Test both directly before wiring them into the agent:
print(search_wikipedia("Indian Space Research Organisation"))
print(get_wikipedia_details("Indian Space Research Organisation"))
Notice: every tool returns a string even on failure. The model reads the error message and decides what to do next. Never raise exceptions from tools. Return them as information.
model = OpenAIModel(
client_args={
"api_key": os.environ.get("GROQ_API_KEY"),
"base_url": "https://api.groq.com/openai/v1",
},
model_id="llama-3.3-70b-versatile",
params={"parallel_tool_calls": False, "temperature": 0},
)
research_agent = Agent(
model=model,
tools=[search_wikipedia, get_wikipedia_details],
system_prompt="You are a research assistant. You have two tools: search_wikipedia for quick summaries and get_wikipedia_details for in-depth content. Use them to answer questions accurately."
)
response = research_agent("What is ISRO and what were its major milestones?")
print(response)
Watch what happens. The agent calls search_wikipedia for the overview, then calls get_wikipedia_details to pull the full article when it needs more depth. Two tools, one answer, all from live data.
Two things matter for reliable tool calling. First, the system prompt: phrases like “Always search before answering” force the model to call a tool even when it is uncertain — it generates malformed JSON and the API throws an error. Guide the model toward tools, do not command it. Second, temperature: set it to 0 for tool-calling agents. Higher temperature introduces randomness into the structured JSON the model must generate for each function call. At temperature 0, that output is deterministic and correct every time.

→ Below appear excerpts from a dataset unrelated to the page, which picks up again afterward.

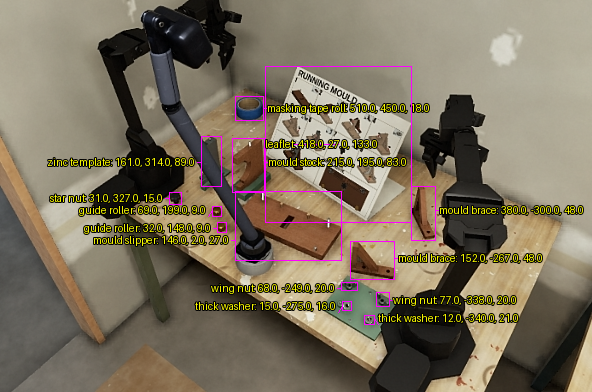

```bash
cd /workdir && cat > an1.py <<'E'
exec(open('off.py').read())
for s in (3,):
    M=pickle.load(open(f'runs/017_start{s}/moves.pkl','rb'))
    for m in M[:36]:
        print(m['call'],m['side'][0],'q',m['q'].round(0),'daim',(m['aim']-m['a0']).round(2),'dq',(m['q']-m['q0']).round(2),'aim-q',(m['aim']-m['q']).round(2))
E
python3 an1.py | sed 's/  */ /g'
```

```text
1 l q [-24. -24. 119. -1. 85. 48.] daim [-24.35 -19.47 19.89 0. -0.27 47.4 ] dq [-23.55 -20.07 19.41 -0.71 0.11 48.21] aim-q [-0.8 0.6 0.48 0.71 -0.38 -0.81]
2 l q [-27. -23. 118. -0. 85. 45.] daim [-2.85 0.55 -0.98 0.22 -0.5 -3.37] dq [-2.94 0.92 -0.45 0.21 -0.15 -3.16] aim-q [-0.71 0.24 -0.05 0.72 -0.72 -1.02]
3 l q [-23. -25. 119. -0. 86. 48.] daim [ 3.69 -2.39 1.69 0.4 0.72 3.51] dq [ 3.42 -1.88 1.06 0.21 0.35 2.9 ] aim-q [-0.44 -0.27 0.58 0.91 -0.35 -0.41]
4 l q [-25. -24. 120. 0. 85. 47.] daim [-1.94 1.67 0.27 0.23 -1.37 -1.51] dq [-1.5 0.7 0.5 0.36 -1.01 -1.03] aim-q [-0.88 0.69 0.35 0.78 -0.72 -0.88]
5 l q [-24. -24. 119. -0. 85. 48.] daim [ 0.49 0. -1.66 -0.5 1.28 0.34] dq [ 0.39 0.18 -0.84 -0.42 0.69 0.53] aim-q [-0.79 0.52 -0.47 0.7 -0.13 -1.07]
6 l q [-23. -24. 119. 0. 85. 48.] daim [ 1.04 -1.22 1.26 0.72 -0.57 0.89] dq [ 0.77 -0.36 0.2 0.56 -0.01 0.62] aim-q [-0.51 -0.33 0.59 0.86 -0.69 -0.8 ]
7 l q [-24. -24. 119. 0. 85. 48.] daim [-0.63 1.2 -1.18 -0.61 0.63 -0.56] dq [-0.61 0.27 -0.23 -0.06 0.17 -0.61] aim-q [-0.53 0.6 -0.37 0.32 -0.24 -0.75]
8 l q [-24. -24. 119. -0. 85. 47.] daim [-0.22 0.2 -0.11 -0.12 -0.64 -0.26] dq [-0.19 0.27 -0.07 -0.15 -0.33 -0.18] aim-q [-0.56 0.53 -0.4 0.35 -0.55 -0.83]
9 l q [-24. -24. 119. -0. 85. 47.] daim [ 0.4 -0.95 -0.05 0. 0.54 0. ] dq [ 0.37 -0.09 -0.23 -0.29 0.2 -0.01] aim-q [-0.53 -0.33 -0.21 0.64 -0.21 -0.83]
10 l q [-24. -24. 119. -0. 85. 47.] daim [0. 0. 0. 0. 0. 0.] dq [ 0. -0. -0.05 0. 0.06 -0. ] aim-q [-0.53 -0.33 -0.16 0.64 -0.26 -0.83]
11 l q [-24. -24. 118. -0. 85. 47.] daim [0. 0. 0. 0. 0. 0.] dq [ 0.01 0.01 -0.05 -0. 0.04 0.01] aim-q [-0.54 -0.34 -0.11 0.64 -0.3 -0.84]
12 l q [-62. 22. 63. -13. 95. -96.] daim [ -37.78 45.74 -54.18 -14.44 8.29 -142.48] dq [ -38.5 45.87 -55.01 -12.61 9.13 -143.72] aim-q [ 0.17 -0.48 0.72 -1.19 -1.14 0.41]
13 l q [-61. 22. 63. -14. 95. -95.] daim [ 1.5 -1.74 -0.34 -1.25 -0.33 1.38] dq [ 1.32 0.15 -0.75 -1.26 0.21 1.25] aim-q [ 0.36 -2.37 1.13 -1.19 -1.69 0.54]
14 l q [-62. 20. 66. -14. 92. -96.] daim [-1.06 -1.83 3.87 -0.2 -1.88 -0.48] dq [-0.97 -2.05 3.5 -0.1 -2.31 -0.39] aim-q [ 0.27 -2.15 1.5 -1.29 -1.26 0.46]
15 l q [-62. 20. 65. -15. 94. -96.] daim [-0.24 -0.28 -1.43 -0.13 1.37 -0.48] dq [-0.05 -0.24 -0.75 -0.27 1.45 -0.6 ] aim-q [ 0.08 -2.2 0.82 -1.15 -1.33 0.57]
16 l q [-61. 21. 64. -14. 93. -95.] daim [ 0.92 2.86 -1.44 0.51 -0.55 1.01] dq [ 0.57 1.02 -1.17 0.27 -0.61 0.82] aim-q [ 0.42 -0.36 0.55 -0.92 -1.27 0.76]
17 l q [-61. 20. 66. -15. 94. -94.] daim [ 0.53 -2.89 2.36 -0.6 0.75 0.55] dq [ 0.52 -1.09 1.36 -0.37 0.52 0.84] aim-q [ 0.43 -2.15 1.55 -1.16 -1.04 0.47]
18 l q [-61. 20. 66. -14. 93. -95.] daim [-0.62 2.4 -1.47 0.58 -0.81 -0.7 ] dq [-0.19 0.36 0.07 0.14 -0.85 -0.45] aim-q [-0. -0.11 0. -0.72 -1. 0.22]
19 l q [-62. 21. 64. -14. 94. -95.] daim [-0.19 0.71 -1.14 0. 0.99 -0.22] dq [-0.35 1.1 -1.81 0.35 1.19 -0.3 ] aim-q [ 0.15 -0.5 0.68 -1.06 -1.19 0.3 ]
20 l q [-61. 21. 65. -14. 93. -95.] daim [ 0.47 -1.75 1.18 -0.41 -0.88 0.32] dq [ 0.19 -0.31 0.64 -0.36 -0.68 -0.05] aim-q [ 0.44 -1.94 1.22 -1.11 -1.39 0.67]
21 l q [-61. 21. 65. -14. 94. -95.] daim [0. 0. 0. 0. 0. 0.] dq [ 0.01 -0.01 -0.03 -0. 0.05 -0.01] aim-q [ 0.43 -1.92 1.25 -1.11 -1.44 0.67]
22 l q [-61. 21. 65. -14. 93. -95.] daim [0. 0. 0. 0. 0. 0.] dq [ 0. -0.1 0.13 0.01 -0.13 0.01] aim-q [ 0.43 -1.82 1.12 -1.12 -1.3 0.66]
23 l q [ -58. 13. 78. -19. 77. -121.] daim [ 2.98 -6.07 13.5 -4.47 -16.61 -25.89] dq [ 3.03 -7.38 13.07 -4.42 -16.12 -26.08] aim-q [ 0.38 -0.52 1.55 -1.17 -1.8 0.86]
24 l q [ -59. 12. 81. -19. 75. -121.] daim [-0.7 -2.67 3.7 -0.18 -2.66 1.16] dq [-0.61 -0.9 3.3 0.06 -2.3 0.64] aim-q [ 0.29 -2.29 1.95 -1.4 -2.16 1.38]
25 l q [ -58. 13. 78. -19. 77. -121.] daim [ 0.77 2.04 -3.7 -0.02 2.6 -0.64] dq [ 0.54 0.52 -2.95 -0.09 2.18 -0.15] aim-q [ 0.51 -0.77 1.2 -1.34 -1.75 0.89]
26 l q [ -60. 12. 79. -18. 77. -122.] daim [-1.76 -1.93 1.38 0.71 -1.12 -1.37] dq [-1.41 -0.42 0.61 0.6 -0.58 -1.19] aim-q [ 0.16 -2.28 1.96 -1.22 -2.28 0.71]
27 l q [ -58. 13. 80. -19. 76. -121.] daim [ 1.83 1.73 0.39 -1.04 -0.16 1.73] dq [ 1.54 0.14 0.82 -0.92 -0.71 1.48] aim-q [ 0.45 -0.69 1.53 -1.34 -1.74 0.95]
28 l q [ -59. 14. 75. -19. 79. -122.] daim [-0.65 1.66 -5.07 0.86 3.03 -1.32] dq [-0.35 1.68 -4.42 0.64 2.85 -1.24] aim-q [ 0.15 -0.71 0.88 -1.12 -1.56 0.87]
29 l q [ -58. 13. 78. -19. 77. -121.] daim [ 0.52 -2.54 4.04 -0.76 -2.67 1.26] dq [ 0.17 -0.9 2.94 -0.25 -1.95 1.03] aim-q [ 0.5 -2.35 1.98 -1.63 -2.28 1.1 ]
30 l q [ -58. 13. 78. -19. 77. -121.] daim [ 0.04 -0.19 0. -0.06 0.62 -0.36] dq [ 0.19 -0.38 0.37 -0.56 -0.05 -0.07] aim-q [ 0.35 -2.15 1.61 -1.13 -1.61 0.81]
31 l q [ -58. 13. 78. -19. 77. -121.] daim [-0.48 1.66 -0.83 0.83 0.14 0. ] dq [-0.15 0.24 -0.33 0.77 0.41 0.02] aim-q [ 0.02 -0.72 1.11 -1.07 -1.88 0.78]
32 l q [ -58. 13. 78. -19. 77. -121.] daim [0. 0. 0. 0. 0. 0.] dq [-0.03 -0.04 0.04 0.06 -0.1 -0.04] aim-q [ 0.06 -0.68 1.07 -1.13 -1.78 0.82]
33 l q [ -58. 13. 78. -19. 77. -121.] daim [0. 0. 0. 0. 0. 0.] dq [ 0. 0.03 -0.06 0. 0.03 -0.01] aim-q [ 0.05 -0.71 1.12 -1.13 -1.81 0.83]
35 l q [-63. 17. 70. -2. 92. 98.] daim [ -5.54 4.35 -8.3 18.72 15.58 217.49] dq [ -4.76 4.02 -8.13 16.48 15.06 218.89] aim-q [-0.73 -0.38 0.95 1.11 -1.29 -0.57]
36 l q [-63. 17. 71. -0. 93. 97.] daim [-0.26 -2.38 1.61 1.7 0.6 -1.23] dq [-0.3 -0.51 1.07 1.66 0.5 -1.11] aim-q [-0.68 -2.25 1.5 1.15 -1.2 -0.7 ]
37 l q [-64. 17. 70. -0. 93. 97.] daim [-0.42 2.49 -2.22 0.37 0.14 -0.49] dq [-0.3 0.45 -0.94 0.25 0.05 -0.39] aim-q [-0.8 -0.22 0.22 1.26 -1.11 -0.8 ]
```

Knowing what your agent is doing matters for debugging and for showing others how it works.
def run_and_log(agent, question):
print(f"Question: {question}\n")
print("Agent working...\n")
start = time.time()
result = agent(question)
elapsed = round(time.time() - start, 2)
print(f"\nAnswer:\n{result}")
print(f"\nCompleted in {elapsed}s")
run_and_log(
research_agent,
"What is Chandrayaan-3 and why was it significant?"
)
Build a research agent that answers a question you actually have. Something you have been meaning to look up properly. Ask it at least three different questions. Try topics it might struggle with — something obscure, something recent.
A good agent tells you when it cannot find reliable information rather than making something up. Test that too.
Four days ago your agent read a file on your machine. Today it reads the internet.
The tools are still just Python functions. The agent is still the same loop. But the surface it can reach has expanded from your laptop to every Wikipedia article on the web. And the key design rule: keep tool arguments as simple strings. Never ask the model to generate a URL or structured data as input — that is where function calling breaks.
Tomorrow you wire everything together.